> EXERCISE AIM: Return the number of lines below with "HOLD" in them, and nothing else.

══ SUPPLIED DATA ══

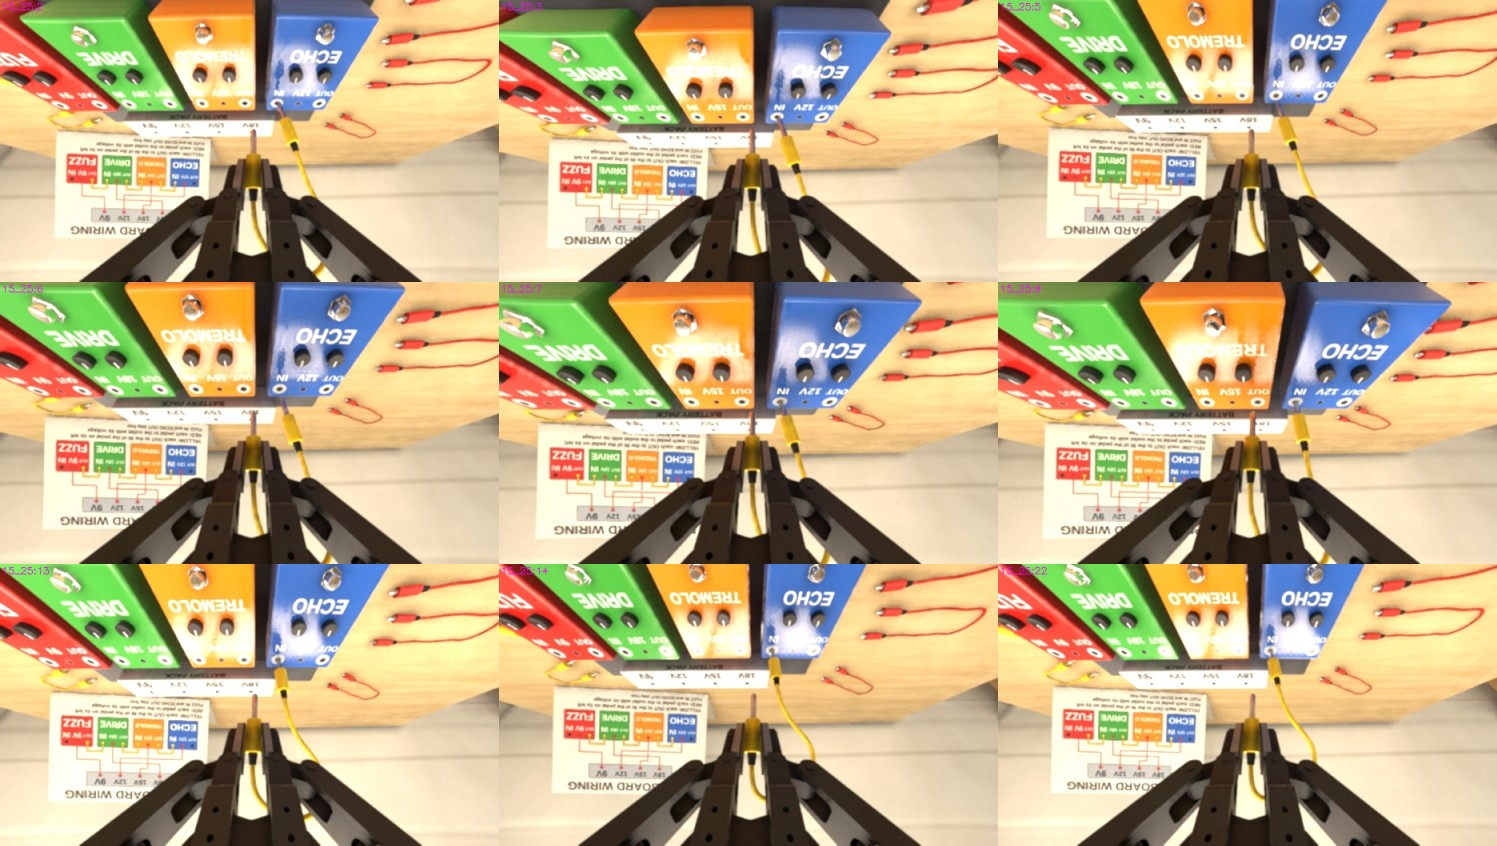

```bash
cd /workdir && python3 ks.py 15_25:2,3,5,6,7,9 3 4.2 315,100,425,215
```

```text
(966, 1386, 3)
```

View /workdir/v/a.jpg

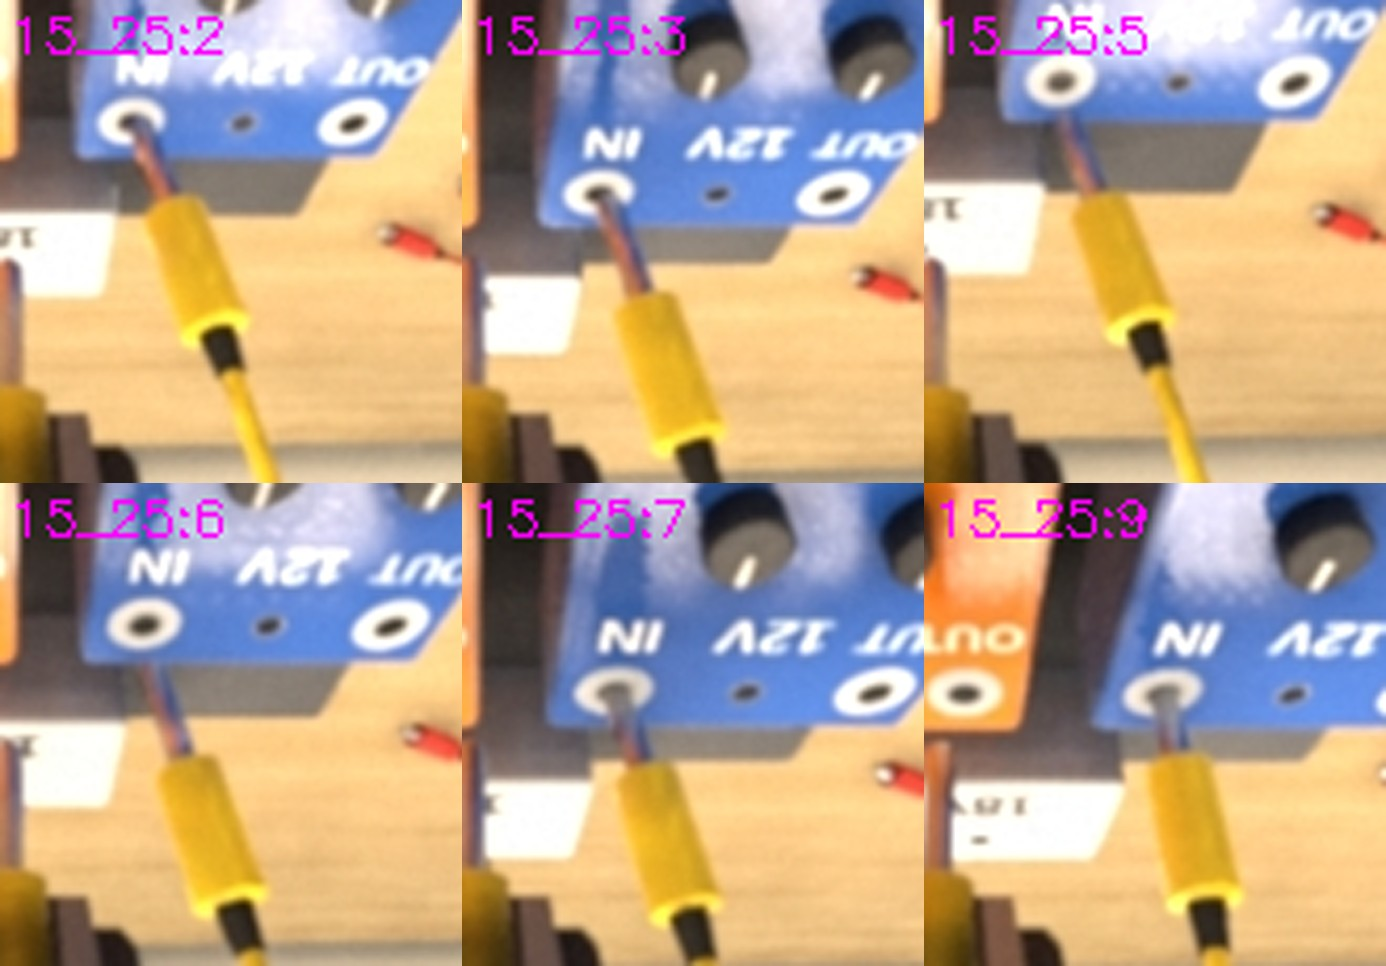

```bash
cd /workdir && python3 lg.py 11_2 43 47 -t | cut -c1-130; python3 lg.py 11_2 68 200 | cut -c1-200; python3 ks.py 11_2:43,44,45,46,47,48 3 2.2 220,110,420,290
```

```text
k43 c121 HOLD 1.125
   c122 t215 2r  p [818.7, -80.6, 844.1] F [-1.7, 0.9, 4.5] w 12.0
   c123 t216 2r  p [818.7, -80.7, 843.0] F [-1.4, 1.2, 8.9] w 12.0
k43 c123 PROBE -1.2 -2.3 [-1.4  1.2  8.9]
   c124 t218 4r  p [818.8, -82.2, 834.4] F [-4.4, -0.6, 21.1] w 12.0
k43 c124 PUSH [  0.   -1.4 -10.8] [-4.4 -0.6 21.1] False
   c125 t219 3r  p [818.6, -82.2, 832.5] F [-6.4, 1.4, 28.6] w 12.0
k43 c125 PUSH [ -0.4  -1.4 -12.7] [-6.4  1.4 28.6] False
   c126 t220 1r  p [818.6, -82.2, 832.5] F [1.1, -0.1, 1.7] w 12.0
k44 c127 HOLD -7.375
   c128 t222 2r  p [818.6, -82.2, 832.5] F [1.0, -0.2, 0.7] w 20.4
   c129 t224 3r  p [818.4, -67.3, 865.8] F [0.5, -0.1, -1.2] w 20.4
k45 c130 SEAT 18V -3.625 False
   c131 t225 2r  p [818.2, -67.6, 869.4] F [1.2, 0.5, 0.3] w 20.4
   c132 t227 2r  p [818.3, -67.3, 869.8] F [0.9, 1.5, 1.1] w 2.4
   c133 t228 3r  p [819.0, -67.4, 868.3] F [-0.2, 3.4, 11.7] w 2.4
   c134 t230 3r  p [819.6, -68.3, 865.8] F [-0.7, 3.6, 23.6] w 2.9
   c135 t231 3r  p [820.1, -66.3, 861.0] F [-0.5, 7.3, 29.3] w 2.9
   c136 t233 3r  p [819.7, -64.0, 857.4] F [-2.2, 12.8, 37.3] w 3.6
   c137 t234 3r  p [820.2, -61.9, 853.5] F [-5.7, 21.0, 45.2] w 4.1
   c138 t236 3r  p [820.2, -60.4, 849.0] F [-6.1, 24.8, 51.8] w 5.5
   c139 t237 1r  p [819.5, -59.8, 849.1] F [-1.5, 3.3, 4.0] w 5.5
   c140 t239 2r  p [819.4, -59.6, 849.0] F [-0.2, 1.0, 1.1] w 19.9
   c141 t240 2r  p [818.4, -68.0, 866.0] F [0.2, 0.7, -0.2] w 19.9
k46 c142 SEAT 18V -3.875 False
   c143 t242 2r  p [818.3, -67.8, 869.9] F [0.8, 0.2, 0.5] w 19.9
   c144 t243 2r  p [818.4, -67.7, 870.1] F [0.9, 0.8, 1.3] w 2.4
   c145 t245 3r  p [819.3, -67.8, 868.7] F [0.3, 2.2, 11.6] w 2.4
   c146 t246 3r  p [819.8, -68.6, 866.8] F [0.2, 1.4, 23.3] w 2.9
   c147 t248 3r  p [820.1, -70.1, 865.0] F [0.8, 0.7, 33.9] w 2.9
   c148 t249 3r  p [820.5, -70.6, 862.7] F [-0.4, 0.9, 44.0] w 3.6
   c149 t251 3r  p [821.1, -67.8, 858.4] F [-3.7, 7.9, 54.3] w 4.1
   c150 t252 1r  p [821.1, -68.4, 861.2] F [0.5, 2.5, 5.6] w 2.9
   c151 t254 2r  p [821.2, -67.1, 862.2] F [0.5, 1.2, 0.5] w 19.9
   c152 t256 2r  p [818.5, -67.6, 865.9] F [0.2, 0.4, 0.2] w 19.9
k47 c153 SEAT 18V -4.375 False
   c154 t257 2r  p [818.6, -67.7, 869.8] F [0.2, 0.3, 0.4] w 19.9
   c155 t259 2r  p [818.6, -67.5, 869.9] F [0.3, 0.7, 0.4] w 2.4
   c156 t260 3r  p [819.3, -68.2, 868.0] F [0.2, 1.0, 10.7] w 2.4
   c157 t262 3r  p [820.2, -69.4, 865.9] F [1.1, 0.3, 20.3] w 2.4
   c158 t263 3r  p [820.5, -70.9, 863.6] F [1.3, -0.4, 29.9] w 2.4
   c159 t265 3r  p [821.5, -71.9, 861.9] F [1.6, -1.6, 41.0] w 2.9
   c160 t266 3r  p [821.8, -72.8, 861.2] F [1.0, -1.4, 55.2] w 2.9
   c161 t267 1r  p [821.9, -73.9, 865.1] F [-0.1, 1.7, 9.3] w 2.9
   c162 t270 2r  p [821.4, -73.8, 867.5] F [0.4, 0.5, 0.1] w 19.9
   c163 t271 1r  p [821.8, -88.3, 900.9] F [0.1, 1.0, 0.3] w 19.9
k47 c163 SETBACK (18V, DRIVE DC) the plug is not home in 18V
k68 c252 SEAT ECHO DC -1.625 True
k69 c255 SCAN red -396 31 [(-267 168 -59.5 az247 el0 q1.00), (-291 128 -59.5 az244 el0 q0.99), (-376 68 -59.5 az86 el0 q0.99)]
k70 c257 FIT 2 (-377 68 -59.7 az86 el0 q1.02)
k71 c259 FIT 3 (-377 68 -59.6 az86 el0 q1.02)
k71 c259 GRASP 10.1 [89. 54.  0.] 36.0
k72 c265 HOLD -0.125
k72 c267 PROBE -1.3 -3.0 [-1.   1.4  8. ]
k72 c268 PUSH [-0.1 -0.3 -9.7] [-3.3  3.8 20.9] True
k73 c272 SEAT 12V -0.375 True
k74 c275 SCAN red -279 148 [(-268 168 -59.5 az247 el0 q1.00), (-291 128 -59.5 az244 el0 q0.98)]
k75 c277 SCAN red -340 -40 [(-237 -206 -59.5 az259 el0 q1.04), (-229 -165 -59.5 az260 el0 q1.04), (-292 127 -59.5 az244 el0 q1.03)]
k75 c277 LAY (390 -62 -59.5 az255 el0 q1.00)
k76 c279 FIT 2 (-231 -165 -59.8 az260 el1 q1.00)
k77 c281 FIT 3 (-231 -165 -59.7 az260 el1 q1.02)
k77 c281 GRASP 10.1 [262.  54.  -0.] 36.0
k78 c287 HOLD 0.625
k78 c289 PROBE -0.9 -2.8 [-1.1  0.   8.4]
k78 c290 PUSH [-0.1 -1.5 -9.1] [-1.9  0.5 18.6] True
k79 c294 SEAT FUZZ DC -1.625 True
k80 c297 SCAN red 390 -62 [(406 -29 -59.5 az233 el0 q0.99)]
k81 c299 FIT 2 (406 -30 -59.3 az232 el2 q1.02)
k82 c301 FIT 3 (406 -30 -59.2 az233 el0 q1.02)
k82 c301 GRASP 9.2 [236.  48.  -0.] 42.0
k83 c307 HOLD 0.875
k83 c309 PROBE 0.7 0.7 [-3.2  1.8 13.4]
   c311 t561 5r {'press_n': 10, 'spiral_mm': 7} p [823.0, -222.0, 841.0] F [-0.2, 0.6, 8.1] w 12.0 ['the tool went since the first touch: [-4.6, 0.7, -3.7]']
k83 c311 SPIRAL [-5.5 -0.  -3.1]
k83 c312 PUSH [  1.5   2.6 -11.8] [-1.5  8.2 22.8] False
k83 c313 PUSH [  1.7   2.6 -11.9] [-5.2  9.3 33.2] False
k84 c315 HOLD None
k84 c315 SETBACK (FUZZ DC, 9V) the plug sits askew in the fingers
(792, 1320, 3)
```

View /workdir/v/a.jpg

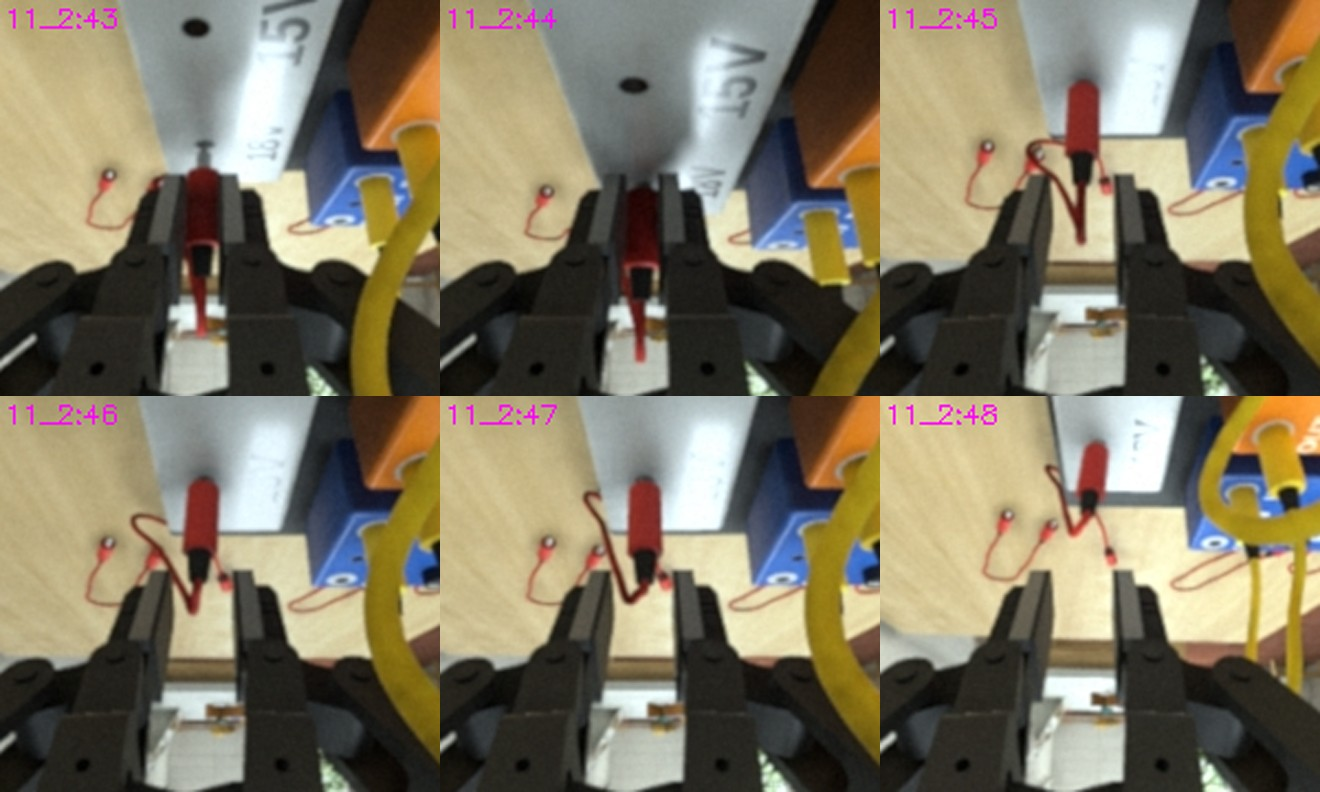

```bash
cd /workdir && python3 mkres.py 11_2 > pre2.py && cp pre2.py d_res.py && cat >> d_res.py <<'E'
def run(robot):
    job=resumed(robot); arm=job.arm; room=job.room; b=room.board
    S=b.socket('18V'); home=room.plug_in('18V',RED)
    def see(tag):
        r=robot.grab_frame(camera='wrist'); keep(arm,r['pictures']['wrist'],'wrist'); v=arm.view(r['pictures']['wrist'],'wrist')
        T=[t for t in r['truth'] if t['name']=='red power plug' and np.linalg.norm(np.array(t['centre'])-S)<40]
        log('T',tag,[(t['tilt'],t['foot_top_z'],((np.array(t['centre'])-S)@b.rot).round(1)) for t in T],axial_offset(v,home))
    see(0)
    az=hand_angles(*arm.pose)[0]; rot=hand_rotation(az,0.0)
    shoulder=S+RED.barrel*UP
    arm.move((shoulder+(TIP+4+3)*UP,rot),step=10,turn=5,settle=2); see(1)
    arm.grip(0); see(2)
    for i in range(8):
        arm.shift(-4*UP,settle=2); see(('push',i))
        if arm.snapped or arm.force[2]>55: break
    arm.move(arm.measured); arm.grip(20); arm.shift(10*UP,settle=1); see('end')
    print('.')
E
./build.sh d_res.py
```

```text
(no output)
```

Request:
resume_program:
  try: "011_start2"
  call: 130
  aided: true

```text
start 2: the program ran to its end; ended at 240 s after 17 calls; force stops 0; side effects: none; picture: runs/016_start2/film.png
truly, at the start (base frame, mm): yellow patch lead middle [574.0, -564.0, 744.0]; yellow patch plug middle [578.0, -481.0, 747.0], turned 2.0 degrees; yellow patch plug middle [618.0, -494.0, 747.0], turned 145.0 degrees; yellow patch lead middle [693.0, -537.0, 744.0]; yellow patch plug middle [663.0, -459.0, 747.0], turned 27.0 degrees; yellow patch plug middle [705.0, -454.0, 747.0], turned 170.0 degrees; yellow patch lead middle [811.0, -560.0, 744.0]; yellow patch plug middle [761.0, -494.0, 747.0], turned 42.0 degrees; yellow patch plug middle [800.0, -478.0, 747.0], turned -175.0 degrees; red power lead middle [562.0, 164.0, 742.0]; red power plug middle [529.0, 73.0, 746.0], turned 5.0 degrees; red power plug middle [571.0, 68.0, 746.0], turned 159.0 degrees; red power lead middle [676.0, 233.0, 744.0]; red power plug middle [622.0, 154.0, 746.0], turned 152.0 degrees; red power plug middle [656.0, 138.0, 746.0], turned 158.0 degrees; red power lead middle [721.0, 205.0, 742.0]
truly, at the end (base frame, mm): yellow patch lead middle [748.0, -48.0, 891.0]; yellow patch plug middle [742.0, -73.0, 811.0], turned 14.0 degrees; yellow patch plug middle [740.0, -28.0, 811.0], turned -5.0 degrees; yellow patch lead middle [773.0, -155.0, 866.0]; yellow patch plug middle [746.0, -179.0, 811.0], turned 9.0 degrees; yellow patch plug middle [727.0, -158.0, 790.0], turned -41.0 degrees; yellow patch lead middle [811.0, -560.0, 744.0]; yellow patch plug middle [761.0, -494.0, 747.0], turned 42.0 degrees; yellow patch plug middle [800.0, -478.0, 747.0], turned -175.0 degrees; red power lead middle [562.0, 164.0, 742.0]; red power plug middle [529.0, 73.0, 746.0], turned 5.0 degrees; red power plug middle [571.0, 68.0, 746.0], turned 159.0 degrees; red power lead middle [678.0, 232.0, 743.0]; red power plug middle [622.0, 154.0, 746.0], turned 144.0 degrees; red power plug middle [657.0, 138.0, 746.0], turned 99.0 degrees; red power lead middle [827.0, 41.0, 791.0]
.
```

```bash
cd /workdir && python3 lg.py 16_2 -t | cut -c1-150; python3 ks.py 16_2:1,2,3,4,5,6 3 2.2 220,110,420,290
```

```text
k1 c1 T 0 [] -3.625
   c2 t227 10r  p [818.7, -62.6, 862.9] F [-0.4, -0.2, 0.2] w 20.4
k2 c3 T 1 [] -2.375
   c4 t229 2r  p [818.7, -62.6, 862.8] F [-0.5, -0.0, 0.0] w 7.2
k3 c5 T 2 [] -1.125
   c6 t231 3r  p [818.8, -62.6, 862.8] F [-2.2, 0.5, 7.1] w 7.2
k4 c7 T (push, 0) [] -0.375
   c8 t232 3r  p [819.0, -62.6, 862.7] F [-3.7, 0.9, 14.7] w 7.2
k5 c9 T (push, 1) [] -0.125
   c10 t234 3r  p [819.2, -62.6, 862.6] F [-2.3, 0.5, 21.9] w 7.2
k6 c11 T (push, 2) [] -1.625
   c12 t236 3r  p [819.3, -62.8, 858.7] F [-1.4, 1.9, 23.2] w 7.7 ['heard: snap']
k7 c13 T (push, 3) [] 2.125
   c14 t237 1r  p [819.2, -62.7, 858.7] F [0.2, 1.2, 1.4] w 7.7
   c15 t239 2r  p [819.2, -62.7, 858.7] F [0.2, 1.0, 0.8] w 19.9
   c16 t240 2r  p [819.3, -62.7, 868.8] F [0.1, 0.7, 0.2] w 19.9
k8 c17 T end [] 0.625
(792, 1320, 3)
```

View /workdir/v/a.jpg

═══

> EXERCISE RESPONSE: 6